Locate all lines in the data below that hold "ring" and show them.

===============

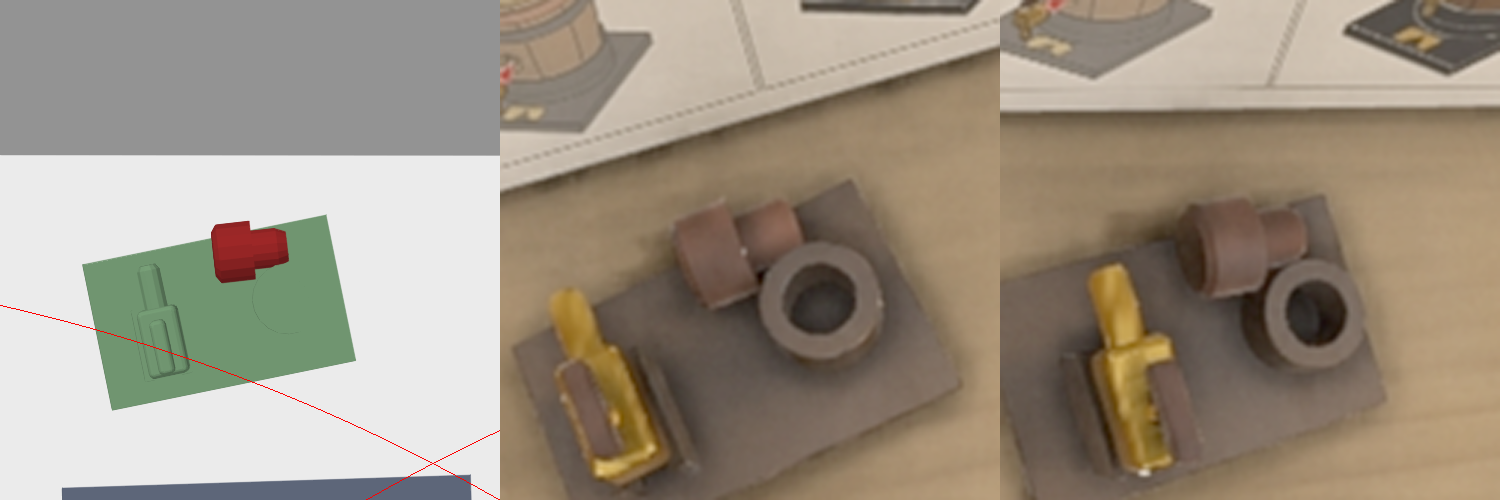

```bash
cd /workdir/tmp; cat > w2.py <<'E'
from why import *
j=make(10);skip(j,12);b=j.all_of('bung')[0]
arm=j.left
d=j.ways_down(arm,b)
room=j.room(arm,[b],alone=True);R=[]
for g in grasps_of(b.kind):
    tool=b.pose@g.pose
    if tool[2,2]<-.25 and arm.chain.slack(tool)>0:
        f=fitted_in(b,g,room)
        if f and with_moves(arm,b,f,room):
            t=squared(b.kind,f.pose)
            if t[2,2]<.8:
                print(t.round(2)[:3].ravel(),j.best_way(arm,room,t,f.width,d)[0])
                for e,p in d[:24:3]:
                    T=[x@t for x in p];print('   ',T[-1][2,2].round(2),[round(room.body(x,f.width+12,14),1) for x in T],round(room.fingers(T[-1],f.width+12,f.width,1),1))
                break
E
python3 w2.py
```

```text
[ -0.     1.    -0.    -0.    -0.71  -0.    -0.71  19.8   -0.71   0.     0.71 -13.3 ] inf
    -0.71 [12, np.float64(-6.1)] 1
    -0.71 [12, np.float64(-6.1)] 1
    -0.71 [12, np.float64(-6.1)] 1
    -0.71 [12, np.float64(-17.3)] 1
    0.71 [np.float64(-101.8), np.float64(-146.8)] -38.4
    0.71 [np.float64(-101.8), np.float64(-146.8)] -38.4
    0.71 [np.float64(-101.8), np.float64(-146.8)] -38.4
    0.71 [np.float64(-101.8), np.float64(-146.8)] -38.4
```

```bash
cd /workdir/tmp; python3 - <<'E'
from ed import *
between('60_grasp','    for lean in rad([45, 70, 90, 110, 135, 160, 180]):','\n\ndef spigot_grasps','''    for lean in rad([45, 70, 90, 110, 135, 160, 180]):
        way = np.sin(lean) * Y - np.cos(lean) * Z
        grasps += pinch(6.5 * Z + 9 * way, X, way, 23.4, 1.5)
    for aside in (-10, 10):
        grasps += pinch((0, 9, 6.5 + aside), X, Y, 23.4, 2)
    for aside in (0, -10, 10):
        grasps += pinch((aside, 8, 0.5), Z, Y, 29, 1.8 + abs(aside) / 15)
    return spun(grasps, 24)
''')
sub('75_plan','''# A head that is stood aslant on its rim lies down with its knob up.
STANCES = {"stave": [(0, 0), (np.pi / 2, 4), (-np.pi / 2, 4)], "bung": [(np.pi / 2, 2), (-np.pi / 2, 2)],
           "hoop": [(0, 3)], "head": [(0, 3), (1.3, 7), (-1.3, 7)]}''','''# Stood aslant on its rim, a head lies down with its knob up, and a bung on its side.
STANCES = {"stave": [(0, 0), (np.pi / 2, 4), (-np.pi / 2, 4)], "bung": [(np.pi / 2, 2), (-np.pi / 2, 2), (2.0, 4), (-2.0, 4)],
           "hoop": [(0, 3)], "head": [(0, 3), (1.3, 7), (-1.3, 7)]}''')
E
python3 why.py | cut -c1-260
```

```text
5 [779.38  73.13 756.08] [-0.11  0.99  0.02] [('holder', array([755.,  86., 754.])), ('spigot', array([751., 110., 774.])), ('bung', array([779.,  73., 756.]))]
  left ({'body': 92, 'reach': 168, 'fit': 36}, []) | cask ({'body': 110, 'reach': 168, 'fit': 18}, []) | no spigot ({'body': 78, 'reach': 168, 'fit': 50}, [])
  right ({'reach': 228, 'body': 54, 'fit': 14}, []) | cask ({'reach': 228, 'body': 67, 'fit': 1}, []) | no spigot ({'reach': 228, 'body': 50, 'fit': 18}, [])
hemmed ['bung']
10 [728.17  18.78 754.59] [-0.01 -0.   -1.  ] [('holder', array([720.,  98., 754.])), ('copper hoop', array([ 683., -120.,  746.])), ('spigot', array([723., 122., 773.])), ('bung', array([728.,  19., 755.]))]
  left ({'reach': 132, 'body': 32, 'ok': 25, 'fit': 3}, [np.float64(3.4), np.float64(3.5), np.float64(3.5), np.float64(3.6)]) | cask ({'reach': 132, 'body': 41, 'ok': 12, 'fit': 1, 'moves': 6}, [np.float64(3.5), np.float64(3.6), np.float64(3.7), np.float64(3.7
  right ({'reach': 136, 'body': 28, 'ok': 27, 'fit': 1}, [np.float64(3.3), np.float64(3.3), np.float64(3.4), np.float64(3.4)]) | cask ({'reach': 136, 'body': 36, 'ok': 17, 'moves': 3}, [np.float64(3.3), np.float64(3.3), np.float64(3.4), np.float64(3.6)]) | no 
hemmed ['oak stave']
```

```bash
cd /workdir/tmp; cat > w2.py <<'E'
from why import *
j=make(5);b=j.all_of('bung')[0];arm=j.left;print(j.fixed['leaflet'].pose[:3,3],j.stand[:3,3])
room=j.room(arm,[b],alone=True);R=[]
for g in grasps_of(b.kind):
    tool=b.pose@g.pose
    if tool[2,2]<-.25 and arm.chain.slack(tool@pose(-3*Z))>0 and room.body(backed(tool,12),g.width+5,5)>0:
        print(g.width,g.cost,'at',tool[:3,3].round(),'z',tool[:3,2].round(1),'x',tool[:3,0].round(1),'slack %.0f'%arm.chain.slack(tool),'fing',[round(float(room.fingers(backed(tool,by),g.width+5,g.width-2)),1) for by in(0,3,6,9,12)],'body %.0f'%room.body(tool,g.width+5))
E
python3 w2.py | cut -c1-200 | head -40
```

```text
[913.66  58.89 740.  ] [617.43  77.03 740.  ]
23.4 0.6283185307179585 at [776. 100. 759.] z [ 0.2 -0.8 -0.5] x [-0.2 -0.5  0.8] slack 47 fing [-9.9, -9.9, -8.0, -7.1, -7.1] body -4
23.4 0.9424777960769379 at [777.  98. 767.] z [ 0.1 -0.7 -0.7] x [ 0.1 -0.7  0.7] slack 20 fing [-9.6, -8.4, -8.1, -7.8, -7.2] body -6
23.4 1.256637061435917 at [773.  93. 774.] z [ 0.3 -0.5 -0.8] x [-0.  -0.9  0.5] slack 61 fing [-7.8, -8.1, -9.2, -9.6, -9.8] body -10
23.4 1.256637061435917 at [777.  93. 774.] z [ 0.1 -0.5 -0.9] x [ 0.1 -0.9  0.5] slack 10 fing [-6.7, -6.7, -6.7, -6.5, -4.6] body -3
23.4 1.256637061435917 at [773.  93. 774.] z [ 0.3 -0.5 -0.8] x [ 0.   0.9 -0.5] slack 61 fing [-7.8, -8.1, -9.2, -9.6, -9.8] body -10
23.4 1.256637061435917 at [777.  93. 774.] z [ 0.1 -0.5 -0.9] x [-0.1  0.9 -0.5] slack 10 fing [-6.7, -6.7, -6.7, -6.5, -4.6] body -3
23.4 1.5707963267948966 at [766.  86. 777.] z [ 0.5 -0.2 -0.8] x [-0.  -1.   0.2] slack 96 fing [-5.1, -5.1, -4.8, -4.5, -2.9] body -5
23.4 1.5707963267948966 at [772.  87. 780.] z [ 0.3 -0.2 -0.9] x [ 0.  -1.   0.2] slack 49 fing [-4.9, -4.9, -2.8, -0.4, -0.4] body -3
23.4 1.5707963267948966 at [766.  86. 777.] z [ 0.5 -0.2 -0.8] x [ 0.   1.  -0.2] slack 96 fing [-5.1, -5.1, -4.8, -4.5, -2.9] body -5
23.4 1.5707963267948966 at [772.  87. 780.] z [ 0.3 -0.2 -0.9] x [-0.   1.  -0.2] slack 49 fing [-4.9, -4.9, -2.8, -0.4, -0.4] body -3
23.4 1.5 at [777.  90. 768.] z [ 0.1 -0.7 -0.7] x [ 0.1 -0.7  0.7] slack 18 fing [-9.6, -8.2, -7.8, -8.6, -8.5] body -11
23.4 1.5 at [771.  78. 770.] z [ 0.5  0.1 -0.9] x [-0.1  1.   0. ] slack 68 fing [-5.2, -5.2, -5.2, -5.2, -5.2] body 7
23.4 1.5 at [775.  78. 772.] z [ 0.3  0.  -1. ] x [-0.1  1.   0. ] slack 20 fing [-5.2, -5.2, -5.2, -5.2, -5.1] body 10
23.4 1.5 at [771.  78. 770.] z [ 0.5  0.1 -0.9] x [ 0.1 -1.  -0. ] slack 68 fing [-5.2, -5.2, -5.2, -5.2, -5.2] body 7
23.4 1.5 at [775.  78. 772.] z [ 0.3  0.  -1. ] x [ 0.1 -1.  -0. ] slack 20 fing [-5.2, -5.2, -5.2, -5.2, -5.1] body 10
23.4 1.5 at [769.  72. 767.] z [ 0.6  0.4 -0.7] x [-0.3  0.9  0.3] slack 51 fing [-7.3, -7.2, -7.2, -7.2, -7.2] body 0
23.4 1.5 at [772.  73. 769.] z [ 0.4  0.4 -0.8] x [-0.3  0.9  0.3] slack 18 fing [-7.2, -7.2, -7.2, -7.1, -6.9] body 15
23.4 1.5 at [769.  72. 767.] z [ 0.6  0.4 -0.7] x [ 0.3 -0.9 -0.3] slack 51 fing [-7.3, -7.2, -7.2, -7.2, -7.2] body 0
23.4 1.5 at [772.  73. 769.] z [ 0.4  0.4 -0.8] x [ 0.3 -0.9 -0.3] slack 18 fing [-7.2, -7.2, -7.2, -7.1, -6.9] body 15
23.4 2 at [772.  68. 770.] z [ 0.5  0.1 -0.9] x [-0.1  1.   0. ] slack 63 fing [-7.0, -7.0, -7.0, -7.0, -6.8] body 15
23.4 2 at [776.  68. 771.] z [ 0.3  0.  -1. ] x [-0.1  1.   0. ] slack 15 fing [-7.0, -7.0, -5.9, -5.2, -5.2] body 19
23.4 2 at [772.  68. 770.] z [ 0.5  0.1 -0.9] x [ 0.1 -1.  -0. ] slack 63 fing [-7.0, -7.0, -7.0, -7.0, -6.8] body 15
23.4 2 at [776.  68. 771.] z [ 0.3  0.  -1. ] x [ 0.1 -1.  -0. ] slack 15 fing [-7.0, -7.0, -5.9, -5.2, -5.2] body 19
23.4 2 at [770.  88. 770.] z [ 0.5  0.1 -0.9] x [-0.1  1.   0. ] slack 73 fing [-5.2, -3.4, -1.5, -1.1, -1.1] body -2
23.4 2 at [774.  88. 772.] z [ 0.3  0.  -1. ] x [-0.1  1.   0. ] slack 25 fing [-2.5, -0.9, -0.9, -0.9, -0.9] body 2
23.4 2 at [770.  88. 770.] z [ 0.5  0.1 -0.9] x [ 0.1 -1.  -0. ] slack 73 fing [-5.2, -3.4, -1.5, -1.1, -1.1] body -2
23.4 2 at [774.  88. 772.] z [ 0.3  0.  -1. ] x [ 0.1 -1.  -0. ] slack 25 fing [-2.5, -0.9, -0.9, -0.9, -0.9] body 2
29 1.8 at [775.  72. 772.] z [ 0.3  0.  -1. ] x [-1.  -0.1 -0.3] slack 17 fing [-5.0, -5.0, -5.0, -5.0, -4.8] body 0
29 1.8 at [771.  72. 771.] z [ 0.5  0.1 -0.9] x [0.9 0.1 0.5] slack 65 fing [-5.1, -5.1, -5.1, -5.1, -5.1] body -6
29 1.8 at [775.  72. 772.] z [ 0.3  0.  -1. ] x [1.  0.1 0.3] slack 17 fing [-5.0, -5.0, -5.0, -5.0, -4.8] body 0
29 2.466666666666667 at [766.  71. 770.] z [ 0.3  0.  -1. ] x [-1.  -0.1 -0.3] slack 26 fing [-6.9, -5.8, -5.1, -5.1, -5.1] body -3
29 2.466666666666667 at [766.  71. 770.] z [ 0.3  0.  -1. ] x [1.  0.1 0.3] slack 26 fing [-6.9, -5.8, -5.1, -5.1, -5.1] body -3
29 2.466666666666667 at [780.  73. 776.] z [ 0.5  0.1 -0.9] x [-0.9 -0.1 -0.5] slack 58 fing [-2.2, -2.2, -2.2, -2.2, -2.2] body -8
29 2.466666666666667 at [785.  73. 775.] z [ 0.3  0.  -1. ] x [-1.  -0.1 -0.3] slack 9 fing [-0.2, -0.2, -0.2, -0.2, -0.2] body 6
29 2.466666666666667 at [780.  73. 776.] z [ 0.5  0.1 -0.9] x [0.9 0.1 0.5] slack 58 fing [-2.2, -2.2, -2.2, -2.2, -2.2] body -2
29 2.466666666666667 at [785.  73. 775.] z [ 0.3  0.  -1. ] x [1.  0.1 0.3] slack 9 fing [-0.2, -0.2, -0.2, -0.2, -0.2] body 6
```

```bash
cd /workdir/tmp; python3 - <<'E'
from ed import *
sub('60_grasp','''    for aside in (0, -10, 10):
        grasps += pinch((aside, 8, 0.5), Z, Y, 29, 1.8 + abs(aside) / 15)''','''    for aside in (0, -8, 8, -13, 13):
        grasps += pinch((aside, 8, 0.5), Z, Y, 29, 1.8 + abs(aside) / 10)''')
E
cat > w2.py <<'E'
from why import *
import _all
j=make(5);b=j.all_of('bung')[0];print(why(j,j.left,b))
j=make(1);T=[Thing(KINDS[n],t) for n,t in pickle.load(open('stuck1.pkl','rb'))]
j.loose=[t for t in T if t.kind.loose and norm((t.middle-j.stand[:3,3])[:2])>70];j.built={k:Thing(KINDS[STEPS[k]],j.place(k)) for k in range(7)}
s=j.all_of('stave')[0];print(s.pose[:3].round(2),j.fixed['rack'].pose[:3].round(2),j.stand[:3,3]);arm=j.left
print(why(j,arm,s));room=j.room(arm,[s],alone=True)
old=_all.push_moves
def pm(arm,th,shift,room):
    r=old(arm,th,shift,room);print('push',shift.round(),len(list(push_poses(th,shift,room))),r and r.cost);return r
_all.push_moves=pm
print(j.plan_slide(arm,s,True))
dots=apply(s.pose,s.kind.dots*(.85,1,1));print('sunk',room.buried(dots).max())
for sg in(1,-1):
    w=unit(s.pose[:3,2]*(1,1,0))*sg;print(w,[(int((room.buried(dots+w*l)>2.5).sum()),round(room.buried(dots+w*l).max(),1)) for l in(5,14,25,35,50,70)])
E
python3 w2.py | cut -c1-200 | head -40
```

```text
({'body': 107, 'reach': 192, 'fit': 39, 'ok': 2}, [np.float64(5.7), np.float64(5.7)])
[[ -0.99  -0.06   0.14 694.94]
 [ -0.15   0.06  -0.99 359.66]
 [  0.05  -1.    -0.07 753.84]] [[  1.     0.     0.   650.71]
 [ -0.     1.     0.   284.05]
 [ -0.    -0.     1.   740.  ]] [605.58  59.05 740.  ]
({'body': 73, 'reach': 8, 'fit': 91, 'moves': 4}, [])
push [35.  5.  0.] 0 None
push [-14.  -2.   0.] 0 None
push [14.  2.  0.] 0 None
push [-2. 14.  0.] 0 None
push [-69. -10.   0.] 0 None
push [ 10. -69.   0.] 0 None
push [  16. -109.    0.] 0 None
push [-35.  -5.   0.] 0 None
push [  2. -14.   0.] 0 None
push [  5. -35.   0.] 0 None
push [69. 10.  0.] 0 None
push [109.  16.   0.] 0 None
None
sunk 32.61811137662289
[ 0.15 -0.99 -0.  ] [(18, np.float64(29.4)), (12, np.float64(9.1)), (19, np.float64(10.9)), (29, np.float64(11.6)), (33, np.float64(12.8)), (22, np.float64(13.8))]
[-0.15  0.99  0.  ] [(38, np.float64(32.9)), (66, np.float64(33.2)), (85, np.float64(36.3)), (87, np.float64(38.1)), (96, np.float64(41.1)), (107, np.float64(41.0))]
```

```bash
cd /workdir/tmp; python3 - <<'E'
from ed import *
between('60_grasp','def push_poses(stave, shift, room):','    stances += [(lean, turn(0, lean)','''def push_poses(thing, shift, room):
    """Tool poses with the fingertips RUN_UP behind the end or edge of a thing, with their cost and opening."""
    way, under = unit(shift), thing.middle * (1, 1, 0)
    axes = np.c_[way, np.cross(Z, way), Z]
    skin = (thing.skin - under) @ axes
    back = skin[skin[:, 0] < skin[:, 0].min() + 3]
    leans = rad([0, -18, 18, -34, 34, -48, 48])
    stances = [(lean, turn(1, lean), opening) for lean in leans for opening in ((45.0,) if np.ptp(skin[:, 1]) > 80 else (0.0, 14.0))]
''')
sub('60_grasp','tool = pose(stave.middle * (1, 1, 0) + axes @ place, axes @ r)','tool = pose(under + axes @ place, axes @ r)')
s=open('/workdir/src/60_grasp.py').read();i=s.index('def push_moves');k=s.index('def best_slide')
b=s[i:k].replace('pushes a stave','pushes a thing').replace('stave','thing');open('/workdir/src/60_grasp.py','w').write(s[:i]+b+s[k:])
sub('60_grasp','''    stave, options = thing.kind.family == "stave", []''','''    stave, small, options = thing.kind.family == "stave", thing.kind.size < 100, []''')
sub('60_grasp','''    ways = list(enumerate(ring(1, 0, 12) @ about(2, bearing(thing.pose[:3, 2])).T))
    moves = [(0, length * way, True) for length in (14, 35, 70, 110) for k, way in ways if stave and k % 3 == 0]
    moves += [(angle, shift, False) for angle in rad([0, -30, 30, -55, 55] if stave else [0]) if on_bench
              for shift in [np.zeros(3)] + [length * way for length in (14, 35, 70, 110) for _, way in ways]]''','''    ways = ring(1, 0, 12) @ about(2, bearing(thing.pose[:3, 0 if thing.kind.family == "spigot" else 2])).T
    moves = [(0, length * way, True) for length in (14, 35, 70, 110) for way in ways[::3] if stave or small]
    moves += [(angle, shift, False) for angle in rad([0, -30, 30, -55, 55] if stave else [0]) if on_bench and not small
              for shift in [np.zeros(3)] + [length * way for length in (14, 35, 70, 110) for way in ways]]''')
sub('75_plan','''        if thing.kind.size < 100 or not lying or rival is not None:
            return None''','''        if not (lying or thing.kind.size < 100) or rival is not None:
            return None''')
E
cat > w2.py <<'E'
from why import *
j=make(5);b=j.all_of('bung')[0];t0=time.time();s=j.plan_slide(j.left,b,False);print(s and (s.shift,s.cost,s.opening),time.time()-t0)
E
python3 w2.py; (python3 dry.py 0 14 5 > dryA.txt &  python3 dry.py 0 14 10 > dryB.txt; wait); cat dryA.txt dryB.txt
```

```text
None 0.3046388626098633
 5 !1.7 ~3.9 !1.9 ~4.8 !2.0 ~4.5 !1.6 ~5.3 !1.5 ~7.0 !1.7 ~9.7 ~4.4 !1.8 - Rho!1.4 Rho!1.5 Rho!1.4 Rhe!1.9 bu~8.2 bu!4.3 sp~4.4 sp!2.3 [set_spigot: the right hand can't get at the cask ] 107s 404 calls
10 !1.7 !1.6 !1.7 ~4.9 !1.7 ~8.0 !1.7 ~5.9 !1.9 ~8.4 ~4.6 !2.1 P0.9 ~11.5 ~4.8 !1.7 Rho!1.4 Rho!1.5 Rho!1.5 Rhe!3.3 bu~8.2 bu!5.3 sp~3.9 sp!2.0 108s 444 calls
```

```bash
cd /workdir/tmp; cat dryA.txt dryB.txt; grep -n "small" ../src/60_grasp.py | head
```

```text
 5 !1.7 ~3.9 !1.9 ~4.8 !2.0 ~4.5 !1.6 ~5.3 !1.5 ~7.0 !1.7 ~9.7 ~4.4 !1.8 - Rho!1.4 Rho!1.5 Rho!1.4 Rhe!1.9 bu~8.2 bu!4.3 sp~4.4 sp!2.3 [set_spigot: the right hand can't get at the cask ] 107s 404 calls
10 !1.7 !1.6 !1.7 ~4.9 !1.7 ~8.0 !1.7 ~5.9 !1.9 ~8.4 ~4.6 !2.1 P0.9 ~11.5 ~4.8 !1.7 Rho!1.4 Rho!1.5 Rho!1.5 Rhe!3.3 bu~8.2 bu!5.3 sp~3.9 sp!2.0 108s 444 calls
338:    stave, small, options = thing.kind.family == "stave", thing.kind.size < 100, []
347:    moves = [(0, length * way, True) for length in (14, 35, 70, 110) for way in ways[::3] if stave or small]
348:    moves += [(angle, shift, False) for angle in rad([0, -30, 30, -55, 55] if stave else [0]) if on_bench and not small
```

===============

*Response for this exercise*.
sub('60_grasp','''    ways = list(enumerate(ring(1, 0, 12) @ about(2, bearing(thing.pose[:3, 2])).T))
              for shift in [np.zeros(3)] + [length * way for length in (14, 35, 70, 110) for _, way in ways]]''','''    ways = ring(1, 0, 12) @ about(2, bearing(thing.pose[:3, 0 if thing.kind.family == "spigot" else 2])).T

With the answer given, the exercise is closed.